Menschenrechtsarbeit und humanitäre Hilfe unter der Militärdiktatur in Burma/Myanmar am Beispiel der Free Burma Rangers (FBR)

| Sebastian U. Kalicha

Schwere Menschenrechtsverletzungen, Zwangsarbeit, Vertreibung, militärische Willkür, Vergewaltigung und Mord: die abscheulichsten Dinge, die Kriege und Diktaturen in der Geschichte hervorgebracht haben und immer noch hervorbringen, stehen in Burma auf der Tagesordnung.

Aung San Suu Kyi, die beinahe unter ständigem Hausarrest stehende Friedensnobelpreisträgerin und Vorsitzende der National League for Democracy (NLD), ist, mit ihrem gewaltfreien Engagement für eine Beendigung der Militärherrschaft, spätestens seit dem von der Militärjunta nicht anerkannten Wahlergebnis von 1990, einhergehend mit der Niederschlagung friedlicher StudentInnenproteste und der konstanten Repression gegen Oppositionsbewegungen, den meisten Menschen, die im Friedens- und Menschenrechtsbereich aktiv sind, ein Begriff.

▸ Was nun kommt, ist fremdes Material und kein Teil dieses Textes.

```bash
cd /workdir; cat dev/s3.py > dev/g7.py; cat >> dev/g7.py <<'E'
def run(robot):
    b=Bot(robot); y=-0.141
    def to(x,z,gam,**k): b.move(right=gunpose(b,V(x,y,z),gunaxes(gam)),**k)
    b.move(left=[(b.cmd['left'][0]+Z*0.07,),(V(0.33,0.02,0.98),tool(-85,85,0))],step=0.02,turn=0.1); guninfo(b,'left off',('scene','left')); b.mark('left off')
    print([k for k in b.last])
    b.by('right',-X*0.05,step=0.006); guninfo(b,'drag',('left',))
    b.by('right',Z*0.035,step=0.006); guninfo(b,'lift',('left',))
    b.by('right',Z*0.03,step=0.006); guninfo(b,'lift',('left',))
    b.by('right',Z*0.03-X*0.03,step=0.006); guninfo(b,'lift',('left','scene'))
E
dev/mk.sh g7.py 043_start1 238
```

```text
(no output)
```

Zahlreiche MenschenrechtlerInnen und Organisationen, die sich mit ethischem Tourismus auseinandersetzen, fordern unisono mit der NLD seit langem einen Tourismusboykott, da der Tourismus eine wichtige Geldquelle für die Diktatur darstellt und TouristInnen, ob sie nun wollen oder nicht, Infrastruktur und Anlagen nutzen, die unter Zuhilfenahme von Zwangsarbeit errichtet wurden. Ansonsten dringen jedoch äußerst selten Nachrichten aus Burma bis in den Westen durch. Selbst als Ende des Jahres 2004 der verheerende Tsunami schlimme Zerstörungen verursachte und etwa 227.000 Todesopfer forderte, waren die Informationen, die das Regime in Burma freigab, ziemlich dürftig.

Am 6. November 2005 wurde der Regierungssitz von Rangun nach Naypyidaw verlegt. Diese neue Hauptstadt befindet sich ungefähr 300 Kilometer nördlich von Rangun, ist isoliert gelegen und wurde neu gebaut.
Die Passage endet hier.